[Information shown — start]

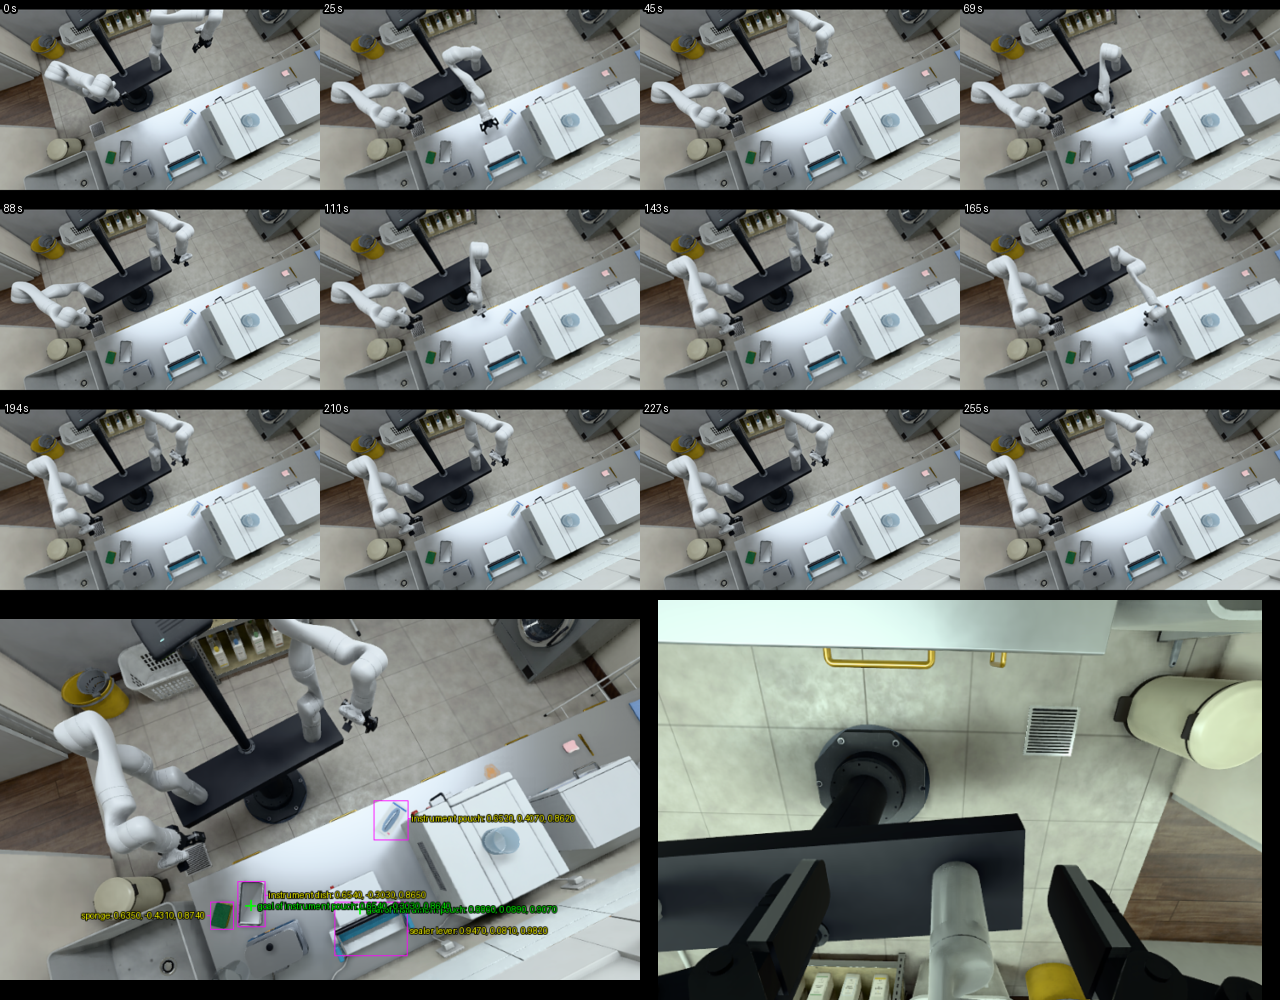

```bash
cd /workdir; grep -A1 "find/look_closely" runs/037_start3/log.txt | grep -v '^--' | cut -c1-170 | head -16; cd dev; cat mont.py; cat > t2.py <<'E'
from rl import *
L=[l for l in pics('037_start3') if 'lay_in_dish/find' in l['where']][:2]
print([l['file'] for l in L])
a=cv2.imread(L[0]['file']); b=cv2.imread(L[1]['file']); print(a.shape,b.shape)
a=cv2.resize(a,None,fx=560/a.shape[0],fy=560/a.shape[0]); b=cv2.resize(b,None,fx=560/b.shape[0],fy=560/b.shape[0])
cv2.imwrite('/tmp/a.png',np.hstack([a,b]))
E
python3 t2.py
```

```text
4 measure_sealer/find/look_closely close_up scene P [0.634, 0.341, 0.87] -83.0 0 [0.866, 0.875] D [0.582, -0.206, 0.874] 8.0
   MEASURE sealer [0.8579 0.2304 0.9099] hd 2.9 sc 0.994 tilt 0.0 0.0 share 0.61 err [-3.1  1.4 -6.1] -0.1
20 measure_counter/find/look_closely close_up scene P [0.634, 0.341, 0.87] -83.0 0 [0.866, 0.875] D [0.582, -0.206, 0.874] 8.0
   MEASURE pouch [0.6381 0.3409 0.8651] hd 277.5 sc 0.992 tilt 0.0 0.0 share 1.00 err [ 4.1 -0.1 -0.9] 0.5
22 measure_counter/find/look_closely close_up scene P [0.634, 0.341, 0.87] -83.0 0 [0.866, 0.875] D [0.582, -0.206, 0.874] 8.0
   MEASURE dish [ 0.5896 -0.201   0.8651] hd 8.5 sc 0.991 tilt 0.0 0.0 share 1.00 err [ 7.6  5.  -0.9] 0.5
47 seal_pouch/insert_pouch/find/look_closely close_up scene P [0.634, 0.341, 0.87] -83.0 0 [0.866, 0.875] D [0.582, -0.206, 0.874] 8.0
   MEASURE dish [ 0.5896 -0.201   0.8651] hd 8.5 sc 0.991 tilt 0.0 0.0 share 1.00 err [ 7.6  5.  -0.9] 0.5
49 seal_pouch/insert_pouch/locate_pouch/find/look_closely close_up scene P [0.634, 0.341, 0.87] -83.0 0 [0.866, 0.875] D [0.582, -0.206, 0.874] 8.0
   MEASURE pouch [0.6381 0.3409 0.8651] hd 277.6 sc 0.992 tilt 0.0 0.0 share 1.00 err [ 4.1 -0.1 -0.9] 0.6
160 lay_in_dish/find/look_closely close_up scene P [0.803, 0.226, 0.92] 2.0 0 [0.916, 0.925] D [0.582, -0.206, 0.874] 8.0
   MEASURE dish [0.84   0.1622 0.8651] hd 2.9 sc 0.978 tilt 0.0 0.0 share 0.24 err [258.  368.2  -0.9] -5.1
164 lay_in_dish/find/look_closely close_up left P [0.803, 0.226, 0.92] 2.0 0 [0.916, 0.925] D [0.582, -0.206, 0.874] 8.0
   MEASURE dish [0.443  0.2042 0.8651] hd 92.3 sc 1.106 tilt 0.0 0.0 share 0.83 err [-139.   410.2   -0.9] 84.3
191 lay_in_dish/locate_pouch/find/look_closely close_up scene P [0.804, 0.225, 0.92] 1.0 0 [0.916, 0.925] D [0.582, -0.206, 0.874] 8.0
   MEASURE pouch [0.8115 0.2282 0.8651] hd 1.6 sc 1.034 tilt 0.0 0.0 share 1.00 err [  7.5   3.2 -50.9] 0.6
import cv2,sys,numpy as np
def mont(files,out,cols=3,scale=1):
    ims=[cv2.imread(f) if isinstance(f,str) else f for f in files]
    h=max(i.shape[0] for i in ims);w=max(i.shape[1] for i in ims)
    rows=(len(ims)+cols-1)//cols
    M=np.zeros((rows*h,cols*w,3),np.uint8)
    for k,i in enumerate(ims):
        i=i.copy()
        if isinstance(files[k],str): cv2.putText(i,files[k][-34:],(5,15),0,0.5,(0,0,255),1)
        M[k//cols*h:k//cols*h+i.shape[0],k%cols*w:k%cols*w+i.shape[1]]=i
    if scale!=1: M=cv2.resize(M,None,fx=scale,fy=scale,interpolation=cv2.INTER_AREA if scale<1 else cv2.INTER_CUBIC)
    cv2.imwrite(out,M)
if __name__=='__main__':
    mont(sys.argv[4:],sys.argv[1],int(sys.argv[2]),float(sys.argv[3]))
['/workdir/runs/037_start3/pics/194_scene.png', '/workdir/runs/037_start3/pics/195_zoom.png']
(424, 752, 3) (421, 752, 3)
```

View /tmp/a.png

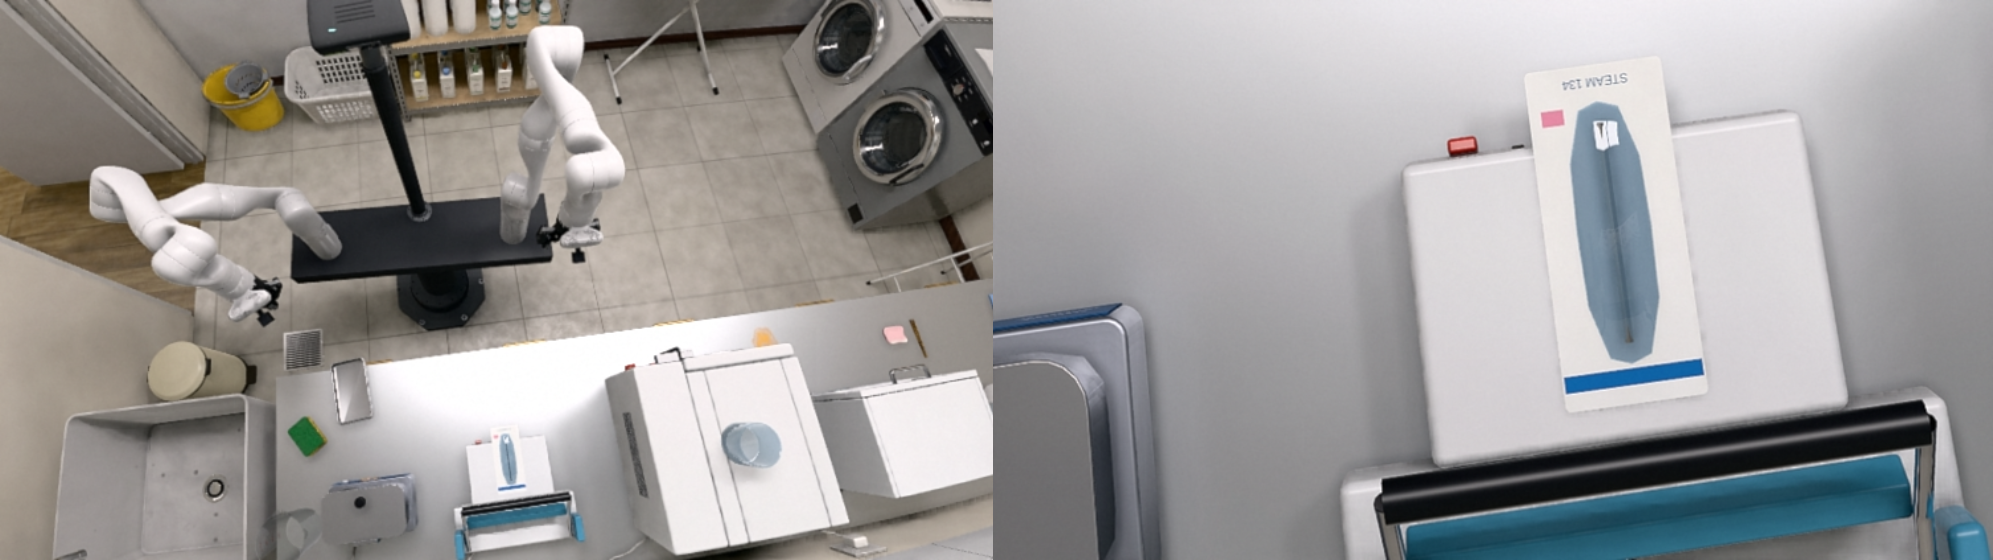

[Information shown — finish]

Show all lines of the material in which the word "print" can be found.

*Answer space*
print([l['file'] for l in L])
a=cv2.imread(L[0]['file']); b=cv2.imread(L[1]['file']); print(a.shape,b.shape)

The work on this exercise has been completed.